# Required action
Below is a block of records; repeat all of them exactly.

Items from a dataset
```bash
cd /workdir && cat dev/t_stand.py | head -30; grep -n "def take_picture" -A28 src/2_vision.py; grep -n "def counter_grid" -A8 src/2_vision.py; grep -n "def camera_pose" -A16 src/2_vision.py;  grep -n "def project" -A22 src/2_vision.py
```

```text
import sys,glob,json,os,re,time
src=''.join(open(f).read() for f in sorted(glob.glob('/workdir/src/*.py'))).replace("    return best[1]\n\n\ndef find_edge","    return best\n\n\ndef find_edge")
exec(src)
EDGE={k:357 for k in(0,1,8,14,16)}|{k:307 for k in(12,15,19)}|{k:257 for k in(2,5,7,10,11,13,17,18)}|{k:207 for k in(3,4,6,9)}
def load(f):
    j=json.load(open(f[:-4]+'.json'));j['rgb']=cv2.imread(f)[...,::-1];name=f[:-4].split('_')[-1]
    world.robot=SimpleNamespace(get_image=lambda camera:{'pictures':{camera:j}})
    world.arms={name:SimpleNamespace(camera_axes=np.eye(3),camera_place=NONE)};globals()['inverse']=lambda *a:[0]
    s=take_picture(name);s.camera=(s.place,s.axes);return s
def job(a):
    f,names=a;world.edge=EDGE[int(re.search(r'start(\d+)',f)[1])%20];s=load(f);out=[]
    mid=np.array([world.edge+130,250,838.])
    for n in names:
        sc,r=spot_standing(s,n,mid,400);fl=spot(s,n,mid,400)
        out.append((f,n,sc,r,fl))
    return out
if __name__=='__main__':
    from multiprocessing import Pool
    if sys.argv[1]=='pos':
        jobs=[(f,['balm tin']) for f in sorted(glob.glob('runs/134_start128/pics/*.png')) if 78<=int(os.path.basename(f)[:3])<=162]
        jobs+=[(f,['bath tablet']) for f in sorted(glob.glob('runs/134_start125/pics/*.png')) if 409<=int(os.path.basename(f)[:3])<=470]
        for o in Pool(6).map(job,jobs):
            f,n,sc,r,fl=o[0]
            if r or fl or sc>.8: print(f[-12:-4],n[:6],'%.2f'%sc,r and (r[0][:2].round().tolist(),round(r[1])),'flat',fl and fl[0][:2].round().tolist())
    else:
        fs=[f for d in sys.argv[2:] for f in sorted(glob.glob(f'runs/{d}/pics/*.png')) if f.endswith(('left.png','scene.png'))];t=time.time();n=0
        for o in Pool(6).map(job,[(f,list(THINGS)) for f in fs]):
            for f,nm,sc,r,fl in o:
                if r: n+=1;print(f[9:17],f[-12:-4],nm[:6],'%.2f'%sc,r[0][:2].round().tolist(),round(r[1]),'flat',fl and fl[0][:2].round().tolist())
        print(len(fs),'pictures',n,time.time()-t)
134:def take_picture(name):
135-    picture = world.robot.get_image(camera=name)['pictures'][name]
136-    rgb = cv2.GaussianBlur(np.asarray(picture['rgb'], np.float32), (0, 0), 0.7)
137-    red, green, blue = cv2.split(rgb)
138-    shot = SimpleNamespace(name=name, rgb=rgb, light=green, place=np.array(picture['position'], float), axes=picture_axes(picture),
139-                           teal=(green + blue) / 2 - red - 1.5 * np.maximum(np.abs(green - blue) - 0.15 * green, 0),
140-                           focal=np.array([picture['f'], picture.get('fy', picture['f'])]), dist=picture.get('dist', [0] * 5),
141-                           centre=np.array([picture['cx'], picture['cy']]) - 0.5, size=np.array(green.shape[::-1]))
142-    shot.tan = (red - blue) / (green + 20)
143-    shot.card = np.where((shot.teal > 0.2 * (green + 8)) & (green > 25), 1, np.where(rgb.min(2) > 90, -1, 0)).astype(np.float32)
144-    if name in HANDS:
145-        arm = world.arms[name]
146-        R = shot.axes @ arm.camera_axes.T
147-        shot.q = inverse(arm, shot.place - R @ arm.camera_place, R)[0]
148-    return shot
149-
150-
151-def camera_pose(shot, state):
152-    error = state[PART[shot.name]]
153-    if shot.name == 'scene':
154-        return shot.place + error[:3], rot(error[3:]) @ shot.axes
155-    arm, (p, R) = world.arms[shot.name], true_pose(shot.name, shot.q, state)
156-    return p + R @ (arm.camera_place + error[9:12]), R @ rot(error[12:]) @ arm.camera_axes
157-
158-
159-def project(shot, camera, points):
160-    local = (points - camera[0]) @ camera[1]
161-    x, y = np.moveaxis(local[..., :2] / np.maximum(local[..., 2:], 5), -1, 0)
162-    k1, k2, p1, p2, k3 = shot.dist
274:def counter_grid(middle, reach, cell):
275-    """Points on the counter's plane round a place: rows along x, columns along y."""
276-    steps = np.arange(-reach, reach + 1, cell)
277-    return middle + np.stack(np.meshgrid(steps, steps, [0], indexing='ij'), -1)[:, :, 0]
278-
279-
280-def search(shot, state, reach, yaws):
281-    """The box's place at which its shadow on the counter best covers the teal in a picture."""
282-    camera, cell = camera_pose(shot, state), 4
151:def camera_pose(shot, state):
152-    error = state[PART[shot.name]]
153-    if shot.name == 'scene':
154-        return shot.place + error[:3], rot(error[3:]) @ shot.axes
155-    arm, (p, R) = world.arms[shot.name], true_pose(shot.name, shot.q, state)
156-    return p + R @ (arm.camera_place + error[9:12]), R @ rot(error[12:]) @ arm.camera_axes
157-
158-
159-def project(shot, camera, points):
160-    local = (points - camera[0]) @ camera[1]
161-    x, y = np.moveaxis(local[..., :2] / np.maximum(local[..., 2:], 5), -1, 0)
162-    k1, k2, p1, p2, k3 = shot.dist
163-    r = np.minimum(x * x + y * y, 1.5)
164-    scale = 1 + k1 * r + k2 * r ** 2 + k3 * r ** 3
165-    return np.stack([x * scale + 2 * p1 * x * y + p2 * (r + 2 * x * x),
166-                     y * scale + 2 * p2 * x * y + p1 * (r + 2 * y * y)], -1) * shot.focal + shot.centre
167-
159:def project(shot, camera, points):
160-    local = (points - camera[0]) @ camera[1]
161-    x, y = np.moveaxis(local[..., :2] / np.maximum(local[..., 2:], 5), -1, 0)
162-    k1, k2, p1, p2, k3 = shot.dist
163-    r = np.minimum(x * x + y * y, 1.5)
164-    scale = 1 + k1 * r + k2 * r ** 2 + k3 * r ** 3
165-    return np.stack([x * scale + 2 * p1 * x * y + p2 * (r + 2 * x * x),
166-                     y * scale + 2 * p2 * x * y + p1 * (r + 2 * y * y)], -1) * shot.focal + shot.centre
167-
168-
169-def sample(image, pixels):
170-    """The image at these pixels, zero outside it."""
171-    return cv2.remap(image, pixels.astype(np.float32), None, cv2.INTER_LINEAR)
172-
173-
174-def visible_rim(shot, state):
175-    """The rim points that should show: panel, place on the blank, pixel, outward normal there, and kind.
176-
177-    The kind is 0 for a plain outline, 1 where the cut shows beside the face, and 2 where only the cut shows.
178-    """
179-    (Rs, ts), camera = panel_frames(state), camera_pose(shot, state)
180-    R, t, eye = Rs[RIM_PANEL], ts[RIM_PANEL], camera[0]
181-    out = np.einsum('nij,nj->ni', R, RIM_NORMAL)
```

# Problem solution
```bash
cd /workdir && cat dev/t_stand.py | head -30; grep -n "def take_picture" -A28 src/2_vision.py; grep -n "def counter_grid" -A8 src/2_vision.py; grep -n "def camera_pose" -A16 src/2_vision.py;  grep -n "def project" -A22 src/2_vision.py
```

```text
import sys,glob,json,os,re,time
src=''.join(open(f).read() for f in sorted(glob.glob('/workdir/src/*.py'))).replace("    return best[1]\n\n\ndef find_edge","    return best\n\n\ndef find_edge")
exec(src)
EDGE={k:357 for k in(0,1,8,14,16)}|{k:307 for k in(12,15,19)}|{k:257 for k in(2,5,7,10,11,13,17,18)}|{k:207 for k in(3,4,6,9)}
def load(f):
    j=json.load(open(f[:-4]+'.json'));j['rgb']=cv2.imread(f)[...,::-1];name=f[:-4].split('_')[-1]
    world.robot=SimpleNamespace(get_image=lambda camera:{'pictures':{camera:j}})
    world.arms={name:SimpleNamespace(camera_axes=np.eye(3),camera_place=NONE)};globals()['inverse']=lambda *a:[0]
    s=take_picture(name);s.camera=(s.place,s.axes);return s
def job(a):
    f,names=a;world.edge=EDGE[int(re.search(r'start(\d+)',f)[1])%20];s=load(f);out=[]
    mid=np.array([world.edge+130,250,838.])
    for n in names:
        sc,r=spot_standing(s,n,mid,400);fl=spot(s,n,mid,400)
        out.append((f,n,sc,r,fl))
    return out
if __name__=='__main__':
    from multiprocessing import Pool
    if sys.argv[1]=='pos':
        jobs=[(f,['balm tin']) for f in sorted(glob.glob('runs/134_start128/pics/*.png')) if 78<=int(os.path.basename(f)[:3])<=162]
        jobs+=[(f,['bath tablet']) for f in sorted(glob.glob('runs/134_start125/pics/*.png')) if 409<=int(os.path.basename(f)[:3])<=470]
        for o in Pool(6).map(job,jobs):
            f,n,sc,r,fl=o[0]
            if r or fl or sc>.8: print(f[-12:-4],n[:6],'%.2f'%sc,r and (r[0][:2].round().tolist(),round(r[1])),'flat',fl and fl[0][:2].round().tolist())
    else:
        fs=[f for d in sys.argv[2:] for f in sorted(glob.glob(f'runs/{d}/pics/*.png')) if f.endswith(('left.png','scene.png'))];t=time.time();n=0
        for o in Pool(6).map(job,[(f,list(THINGS)) for f in fs]):
            for f,nm,sc,r,fl in o:
                if r: n+=1;print(f[9:17],f[-12:-4],nm[:6],'%.2f'%sc,r[0][:2].round().tolist(),round(r[1]),'flat',fl and fl[0][:2].round().tolist())
        print(len(fs),'pictures',n,time.time()-t)
134:def take_picture(name):
135-    picture = world.robot.get_image(camera=name)['pictures'][name]
136-    rgb = cv2.GaussianBlur(np.asarray(picture['rgb'], np.float32), (0, 0), 0.7)
137-    red, green, blue = cv2.split(rgb)
138-    shot = SimpleNamespace(name=name, rgb=rgb, light=green, place=np.array(picture['position'], float), axes=picture_axes(picture),
139-                           teal=(green + blue) / 2 - red - 1.5 * np.maximum(np.abs(green - blue) - 0.15 * green, 0),
140-                           focal=np.array([picture['f'], picture.get('fy', picture['f'])]), dist=picture.get('dist', [0] * 5),
141-                           centre=np.array([picture['cx'], picture['cy']]) - 0.5, size=np.array(green.shape[::-1]))
142-    shot.tan = (red - blue) / (green + 20)
143-    shot.card = np.where((shot.teal > 0.2 * (green + 8)) & (green > 25), 1, np.where(rgb.min(2) > 90, -1, 0)).astype(np.float32)
144-    if name in HANDS:
145-        arm = world.arms[name]
146-        R = shot.axes @ arm.camera_axes.T
147-        shot.q = inverse(arm, shot.place - R @ arm.camera_place, R)[0]
148-    return shot
149-
150-
151-def camera_pose(shot, state):
152-    error = state[PART[shot.name]]
153-    if shot.name == 'scene':
154-        return shot.place + error[:3], rot(error[3:]) @ shot.axes
155-    arm, (p, R) = world.arms[shot.name], true_pose(shot.name, shot.q, state)
156-    return p + R @ (arm.camera_place + error[9:12]), R @ rot(error[12:]) @ arm.camera_axes
157-
158-
159-def project(shot, camera, points):
160-    local = (points - camera[0]) @ camera[1]
161-    x, y = np.moveaxis(local[..., :2] / np.maximum(local[..., 2:], 5), -1, 0)
162-    k1, k2, p1, p2, k3 = shot.dist
274:def counter_grid(middle, reach, cell):
275-    """Points on the counter's plane round a place: rows along x, columns along y."""
276-    steps = np.arange(-reach, reach + 1, cell)
277-    return middle + np.stack(np.meshgrid(steps, steps, [0], indexing='ij'), -1)[:, :, 0]
278-
279-
280-def search(shot, state, reach, yaws):
281-    """The box's place at which its shadow on the counter best covers the teal in a picture."""
282-    camera, cell = camera_pose(shot, state), 4
151:def camera_pose(shot, state):
152-    error = state[PART[shot.name]]
153-    if shot.name == 'scene':
154-        return shot.place + error[:3], rot(error[3:]) @ shot.axes
155-    arm, (p, R) = world.arms[shot.name], true_pose(shot.name, shot.q, state)
156-    return p + R @ (arm.camera_place + error[9:12]), R @ rot(error[12:]) @ arm.camera_axes
157-
158-
159-def project(shot, camera, points):
160-    local = (points - camera[0]) @ camera[1]
161-    x, y = np.moveaxis(local[..., :2] / np.maximum(local[..., 2:], 5), -1, 0)
162-    k1, k2, p1, p2, k3 = shot.dist
163-    r = np.minimum(x * x + y * y, 1.5)
164-    scale = 1 + k1 * r + k2 * r ** 2 + k3 * r ** 3
165-    return np.stack([x * scale + 2 * p1 * x * y + p2 * (r + 2 * x * x),
166-                     y * scale + 2 * p2 * x * y + p1 * (r + 2 * y * y)], -1) * shot.focal + shot.centre
167-
159:def project(shot, camera, points):
160-    local = (points - camera[0]) @ camera[1]
161-    x, y = np.moveaxis(local[..., :2] / np.maximum(local[..., 2:], 5), -1, 0)
162-    k1, k2, p1, p2, k3 = shot.dist
163-    r = np.minimum(x * x + y * y, 1.5)
164-    scale = 1 + k1 * r + k2 * r ** 2 + k3 * r ** 3
165-    return np.stack([x * scale + 2 * p1 * x * y + p2 * (r + 2 * x * x),
166-                     y * scale + 2 * p2 * x * y + p1 * (r + 2 * y * y)], -1) * shot.focal + shot.centre
167-
168-
169-def sample(image, pixels):
170-    """The image at these pixels, zero outside it."""
171-    return cv2.remap(image, pixels.astype(np.float32), None, cv2.INTER_LINEAR)
172-
173-
174-def visible_rim(shot, state):
175-    """The rim points that should show: panel, place on the blank, pixel, outward normal there, and kind.
176-
177-    The kind is 0 for a plain outline, 1 where the cut shows beside the face, and 2 where only the cut shows.
178-    """
179-    (Rs, ts), camera = panel_frames(state), camera_pose(shot, state)
180-    R, t, eye = Rs[RIM_PANEL], ts[RIM_PANEL], camera[0]
181-    out = np.einsum('nij,nj->ni', R, RIM_NORMAL)
```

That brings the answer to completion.